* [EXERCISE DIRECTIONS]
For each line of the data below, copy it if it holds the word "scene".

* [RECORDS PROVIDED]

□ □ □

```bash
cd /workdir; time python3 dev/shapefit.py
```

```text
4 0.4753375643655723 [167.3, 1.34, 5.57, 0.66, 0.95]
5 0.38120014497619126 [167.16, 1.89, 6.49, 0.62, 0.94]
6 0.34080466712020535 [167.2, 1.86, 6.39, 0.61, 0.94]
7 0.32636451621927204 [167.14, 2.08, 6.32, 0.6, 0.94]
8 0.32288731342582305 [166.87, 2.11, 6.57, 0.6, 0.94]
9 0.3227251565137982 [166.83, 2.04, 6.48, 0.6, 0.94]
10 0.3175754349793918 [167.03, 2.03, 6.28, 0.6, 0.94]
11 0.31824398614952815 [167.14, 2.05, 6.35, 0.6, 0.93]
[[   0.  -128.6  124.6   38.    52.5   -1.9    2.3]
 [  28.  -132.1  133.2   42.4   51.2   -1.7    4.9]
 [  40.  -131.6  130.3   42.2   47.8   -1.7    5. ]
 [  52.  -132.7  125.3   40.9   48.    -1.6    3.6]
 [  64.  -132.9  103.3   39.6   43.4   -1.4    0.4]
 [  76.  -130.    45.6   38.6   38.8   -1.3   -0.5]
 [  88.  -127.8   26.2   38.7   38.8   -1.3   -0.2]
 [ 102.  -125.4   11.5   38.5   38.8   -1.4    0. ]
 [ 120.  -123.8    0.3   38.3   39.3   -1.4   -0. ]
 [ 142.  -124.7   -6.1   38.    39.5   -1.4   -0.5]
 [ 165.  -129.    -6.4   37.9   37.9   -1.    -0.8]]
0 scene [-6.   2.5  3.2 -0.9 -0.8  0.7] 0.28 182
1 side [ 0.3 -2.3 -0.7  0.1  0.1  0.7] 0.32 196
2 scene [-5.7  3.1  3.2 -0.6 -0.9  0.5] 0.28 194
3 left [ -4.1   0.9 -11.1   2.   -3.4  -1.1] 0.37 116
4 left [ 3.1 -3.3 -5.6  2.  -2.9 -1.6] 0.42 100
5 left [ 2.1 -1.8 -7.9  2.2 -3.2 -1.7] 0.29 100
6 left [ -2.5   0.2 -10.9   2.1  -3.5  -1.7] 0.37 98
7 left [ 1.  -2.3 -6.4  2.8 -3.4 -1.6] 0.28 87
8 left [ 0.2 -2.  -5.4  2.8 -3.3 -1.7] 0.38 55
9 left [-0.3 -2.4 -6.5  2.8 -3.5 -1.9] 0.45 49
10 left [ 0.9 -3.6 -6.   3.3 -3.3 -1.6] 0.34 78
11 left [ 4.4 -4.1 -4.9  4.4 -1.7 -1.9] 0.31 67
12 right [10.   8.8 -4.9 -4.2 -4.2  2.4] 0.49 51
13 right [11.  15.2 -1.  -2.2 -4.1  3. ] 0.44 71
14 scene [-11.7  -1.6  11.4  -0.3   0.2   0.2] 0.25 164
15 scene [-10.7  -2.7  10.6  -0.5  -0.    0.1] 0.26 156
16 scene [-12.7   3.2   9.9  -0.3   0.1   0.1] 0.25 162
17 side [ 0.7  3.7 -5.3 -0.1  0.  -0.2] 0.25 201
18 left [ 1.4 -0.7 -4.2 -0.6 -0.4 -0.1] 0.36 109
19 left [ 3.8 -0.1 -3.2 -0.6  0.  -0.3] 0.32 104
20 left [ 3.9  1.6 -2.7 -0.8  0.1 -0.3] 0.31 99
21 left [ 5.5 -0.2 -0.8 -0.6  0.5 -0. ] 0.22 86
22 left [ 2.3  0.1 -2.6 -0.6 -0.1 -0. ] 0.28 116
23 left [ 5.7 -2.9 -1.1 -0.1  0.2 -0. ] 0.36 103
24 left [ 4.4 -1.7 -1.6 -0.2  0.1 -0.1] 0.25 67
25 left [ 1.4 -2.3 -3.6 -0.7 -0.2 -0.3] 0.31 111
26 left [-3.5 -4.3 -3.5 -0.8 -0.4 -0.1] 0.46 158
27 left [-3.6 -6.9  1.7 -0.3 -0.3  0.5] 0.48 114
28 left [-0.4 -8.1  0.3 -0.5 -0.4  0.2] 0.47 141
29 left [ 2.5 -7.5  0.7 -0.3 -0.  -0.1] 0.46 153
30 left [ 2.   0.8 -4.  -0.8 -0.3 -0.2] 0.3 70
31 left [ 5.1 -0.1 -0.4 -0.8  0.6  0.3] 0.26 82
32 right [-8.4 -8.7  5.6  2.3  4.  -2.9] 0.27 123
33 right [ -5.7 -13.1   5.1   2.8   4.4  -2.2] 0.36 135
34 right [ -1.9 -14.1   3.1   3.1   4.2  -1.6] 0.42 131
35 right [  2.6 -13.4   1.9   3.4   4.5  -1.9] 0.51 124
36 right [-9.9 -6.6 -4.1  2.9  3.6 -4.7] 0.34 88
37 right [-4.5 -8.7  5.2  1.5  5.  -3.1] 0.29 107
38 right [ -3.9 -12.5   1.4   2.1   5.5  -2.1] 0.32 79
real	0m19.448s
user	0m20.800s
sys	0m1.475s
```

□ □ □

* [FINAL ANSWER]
0 scene [-6.   2.5  3.2 -0.9 -0.8  0.7] 0.28 182
2 scene [-5.7  3.1  3.2 -0.6 -0.9  0.5] 0.28 194
14 scene [-11.7  -1.6  11.4  -0.3   0.2   0.2] 0.25 164
15 scene [-10.7  -2.7  10.6  -0.5  -0.    0.1] 0.26 156
16 scene [-12.7   3.2   9.9  -0.3   0.1   0.1] 0.25 162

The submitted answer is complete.